Let’s be real. Life can be shitty. Other people may look at our lives and only see the glossy postcard version, but anyone living deeply knows, everything is NOT coming up roses, no matter how good life is.
I spent the last month fixated on a pile of manure some well meaning person dumped on the edge of the lawn behind the barn. I spend a lot of time trying to keep the presence of things that smell bad and attract flies to a minimum and this pile of goat poop was in plain sight on the edge of the field. I could easily have found a wheelbarrow and a pitch fork and moved it to a place that seemed more reasonable, but as a flawed human, found it more entertaining to silently stew over its presence each day.
One day, my husband called me over, his eyes bright like a 10 year old. He was standing with a huge smile on his face in front of the manure pile. “Check it out! A PUMPKIN.” I am by my own admission prone to exaggeration, but the pumpkin plant which has seeded itself is HUGE. I could not have grown a more impressive one if I had tried.
I had to laugh out loud. Some metaphors take some time to extract. This one was as plain as a pile of manure on a freshly mowed lawn.
We can choose to be irritated by any number of things in our day, but ultimately if we are not willing to do anything to change them, we might as well be open to the possibility that maybe a crappy situation is just an opportunity to grow in unexpected ways, or an opportunity to laugh at how silly we are and how playful the world can be if we let go of the reins a bit.
Be the pumpkin. Embrace the round orange, preposterous side of your soul. Let it grow so absurdly large it eclipses all the space that used to be filled with unimportant daily irritation.

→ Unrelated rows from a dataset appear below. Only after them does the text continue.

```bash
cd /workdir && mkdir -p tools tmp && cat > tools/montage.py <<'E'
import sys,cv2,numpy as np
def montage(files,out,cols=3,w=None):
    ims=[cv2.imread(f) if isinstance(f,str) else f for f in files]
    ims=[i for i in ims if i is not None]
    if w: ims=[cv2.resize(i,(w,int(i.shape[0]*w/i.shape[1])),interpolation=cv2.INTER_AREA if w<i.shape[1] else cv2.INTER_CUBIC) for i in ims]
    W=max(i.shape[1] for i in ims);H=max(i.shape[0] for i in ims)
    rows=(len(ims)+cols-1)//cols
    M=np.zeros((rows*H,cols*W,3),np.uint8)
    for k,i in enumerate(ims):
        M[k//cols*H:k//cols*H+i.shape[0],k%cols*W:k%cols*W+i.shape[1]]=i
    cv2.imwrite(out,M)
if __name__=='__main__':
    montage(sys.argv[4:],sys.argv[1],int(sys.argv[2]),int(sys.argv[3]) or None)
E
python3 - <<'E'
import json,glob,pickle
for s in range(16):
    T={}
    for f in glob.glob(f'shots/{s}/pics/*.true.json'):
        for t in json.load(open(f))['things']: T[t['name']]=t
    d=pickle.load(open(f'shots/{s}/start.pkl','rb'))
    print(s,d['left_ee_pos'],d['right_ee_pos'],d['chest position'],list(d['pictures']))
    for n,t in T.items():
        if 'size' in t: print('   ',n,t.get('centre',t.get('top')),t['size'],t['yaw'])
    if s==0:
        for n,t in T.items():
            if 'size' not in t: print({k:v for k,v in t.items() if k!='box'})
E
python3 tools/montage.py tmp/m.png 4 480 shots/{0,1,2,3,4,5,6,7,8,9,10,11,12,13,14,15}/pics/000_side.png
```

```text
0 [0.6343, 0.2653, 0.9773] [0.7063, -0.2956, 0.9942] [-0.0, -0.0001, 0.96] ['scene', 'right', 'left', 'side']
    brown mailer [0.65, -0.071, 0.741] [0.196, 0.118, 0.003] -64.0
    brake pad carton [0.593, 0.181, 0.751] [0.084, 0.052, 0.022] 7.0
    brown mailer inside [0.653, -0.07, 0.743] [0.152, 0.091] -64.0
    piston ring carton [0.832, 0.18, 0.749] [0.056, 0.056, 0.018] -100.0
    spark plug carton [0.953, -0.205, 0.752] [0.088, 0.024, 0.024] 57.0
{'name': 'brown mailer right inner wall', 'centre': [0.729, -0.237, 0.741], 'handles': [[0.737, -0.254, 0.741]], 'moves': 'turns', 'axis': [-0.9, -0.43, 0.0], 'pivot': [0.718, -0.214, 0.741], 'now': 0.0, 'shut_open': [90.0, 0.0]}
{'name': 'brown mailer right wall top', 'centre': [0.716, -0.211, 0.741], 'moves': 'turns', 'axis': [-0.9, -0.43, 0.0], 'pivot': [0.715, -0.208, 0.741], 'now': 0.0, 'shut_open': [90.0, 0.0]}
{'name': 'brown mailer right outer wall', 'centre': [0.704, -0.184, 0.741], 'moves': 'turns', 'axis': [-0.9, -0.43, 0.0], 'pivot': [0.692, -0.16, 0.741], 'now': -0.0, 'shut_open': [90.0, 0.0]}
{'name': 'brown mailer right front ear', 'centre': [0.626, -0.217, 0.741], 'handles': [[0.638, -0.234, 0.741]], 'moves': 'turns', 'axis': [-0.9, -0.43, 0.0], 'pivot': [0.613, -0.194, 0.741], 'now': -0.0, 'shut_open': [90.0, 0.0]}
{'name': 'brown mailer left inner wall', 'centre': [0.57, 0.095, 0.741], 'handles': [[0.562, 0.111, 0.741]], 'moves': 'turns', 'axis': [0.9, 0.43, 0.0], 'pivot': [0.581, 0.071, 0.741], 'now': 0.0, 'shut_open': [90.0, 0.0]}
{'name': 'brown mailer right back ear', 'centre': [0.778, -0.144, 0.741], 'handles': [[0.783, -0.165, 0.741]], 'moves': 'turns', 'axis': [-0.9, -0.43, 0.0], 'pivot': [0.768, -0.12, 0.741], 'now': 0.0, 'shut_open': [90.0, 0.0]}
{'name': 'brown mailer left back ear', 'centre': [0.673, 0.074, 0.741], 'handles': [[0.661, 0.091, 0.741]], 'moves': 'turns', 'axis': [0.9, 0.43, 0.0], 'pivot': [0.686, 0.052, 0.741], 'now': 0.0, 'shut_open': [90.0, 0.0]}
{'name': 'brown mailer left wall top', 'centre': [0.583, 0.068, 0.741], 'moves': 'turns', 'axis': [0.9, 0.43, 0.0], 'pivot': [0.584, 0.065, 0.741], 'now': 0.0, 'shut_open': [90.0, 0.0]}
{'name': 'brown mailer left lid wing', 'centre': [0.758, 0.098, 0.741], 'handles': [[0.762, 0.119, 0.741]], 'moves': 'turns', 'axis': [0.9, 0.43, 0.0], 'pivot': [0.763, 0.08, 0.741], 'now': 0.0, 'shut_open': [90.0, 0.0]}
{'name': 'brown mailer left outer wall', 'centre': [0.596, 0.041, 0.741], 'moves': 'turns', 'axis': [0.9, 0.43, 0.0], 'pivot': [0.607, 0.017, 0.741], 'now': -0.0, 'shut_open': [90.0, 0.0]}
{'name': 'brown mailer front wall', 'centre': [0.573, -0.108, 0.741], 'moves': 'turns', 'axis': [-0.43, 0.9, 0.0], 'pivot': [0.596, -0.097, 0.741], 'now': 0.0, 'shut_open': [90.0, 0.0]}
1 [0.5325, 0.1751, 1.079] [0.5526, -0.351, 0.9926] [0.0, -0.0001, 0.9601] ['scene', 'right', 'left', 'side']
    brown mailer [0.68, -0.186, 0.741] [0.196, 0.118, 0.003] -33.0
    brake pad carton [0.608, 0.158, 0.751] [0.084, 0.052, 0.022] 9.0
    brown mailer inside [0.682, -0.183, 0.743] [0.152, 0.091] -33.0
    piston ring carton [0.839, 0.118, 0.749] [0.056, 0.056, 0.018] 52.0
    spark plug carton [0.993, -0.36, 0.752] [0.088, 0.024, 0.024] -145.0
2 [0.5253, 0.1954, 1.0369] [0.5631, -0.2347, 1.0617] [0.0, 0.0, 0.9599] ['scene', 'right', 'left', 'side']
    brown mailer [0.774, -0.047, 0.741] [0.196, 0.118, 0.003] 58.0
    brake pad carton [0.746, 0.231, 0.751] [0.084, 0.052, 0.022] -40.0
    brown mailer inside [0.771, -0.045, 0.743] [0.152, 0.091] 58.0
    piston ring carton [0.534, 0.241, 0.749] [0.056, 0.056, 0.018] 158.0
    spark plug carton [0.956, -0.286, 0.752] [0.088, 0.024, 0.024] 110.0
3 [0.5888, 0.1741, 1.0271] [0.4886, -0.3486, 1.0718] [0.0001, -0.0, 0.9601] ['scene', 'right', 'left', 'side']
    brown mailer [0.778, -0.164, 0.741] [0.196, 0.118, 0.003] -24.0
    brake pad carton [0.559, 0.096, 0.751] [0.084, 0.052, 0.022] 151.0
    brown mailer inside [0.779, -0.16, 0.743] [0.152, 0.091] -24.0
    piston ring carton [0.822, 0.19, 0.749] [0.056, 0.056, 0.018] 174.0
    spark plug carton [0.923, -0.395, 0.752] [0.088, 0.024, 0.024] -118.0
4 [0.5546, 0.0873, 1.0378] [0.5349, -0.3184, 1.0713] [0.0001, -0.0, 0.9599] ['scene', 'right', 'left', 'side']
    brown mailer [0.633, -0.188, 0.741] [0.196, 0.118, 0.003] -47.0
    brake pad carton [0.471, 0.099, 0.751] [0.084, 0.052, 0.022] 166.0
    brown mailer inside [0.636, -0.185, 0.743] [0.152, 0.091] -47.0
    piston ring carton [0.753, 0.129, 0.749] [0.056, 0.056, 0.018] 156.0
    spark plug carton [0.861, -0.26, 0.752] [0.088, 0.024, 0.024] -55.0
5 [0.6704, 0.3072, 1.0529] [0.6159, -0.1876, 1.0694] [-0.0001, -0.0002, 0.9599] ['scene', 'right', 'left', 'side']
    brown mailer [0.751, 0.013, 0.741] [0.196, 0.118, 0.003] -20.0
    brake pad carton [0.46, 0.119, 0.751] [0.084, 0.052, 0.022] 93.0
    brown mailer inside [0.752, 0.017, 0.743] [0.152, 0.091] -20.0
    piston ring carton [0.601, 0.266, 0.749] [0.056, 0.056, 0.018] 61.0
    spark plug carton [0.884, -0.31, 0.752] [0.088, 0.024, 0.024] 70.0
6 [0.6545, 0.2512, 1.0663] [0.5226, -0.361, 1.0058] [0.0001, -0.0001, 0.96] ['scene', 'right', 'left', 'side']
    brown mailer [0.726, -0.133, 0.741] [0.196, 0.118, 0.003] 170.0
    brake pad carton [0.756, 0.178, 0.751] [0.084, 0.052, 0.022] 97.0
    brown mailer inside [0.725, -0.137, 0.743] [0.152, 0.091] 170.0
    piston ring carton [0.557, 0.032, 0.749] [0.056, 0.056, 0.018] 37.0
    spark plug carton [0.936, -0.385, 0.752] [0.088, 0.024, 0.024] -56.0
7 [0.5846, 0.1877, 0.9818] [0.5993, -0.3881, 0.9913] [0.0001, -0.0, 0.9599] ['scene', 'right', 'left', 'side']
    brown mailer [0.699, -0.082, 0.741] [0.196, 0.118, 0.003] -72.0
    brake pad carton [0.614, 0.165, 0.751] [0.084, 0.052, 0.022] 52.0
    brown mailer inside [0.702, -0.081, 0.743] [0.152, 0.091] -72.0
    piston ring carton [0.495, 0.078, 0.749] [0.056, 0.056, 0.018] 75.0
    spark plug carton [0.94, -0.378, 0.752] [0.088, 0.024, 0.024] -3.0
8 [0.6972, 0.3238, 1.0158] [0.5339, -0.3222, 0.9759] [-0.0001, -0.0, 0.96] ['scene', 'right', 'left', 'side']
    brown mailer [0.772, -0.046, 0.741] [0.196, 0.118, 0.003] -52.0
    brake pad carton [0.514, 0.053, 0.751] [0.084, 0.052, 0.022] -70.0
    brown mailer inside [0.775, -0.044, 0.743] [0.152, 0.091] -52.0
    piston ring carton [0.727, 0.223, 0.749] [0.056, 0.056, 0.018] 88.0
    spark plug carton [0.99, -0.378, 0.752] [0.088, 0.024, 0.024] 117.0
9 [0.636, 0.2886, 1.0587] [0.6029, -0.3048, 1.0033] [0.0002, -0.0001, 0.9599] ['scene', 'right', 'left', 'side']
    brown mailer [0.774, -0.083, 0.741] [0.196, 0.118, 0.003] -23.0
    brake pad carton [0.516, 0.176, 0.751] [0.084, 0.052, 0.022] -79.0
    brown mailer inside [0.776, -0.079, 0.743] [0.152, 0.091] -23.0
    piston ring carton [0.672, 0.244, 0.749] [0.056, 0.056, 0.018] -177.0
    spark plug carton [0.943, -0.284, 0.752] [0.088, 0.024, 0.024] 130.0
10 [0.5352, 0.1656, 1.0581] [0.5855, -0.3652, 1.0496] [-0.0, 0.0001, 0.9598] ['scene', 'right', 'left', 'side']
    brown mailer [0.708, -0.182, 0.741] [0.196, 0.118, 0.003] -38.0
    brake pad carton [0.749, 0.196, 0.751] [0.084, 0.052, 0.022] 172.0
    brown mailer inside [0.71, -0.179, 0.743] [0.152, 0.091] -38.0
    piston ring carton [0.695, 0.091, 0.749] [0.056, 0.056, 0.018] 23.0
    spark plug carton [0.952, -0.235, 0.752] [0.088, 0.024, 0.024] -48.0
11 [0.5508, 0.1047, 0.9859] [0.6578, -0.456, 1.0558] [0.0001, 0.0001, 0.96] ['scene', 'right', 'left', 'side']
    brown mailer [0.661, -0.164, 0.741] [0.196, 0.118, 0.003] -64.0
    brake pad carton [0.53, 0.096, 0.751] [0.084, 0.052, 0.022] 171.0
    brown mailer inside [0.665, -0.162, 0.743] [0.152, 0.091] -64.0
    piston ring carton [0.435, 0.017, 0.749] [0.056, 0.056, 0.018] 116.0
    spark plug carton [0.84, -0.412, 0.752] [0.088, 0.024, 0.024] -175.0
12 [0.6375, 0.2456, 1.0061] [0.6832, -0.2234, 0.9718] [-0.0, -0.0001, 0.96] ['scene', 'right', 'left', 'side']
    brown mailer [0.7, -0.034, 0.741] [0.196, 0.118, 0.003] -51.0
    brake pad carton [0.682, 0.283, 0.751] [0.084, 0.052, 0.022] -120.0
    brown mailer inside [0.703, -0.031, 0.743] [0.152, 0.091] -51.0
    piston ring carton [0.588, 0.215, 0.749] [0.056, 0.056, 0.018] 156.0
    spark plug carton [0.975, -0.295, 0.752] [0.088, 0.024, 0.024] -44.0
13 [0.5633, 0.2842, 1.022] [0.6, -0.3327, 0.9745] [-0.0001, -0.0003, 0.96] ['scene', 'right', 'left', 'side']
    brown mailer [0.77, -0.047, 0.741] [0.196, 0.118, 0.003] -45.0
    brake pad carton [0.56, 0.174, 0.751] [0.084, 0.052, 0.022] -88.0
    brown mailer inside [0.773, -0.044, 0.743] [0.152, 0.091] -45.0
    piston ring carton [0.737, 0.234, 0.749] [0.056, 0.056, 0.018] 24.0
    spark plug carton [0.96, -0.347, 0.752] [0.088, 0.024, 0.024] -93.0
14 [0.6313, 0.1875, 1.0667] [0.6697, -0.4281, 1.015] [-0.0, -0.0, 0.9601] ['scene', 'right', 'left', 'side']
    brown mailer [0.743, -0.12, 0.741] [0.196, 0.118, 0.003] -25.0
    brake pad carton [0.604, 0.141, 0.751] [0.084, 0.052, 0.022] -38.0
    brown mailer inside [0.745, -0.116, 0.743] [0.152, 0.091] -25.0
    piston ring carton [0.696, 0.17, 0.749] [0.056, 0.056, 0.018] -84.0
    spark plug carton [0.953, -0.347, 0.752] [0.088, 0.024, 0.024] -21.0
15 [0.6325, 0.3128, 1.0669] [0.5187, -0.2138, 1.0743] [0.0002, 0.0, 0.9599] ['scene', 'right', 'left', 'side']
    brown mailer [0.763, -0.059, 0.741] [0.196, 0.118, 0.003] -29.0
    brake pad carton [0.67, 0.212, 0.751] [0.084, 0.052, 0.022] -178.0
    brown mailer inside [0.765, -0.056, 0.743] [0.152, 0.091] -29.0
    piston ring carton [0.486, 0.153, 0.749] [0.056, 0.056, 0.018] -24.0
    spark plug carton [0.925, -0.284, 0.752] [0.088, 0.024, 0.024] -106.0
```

I used to love sunflowers because I thought they always faced towards the sun. This seemed simple and lovely, a reminder to be positive. The truth is even better. According to a article on NPR by Merrit Kennedy, “A young flower faces east at dawn and greets the sun, then slowly turns west as the sun moves across the sky. During the night, it slowly turns back east to begin the cycle again…The researchers found that the plant's turning is actually a result of different sides of the stem elongating at different times of day.” It is the growth of the stem that turns the flower. When scientists tied up the flowers so they could not move throughout the day, they found they actually had decreased biomass. This is so much more realistic a metaphor and parallel for life. In times of growth, we are strongest if we can embrace both the light and the dark, more powerfully alive if we can move fluidly between all the emotions that make us human. Sometimes it takes great courage to keep moving when faced with the pitch dark of reality in ourselves and the world around us, but the reward is we can more fully appreciate the brilliance of sun on our face when it occurs.
When sunflowers reach maturity, they stop moving and face East where they can collect the most warmth and sun. We all know what times like this feel like, times when we feel centered, calm, in no rush to go anywhere. This is the prize for the work of moving even when growth is tiring. Unlike Sunflowers, humans live long lives and these times of stillness and contentment are fleeting, but perhaps the universal draw of the sunflower is not so much about blind positivity as it is about moving to face both the good and the bad with equal grace, so that we are always growing.
Be the sunflower. Soak up the radiant beauty of all emotions. Move between darkness and light each day trusting a time will come when the light will win.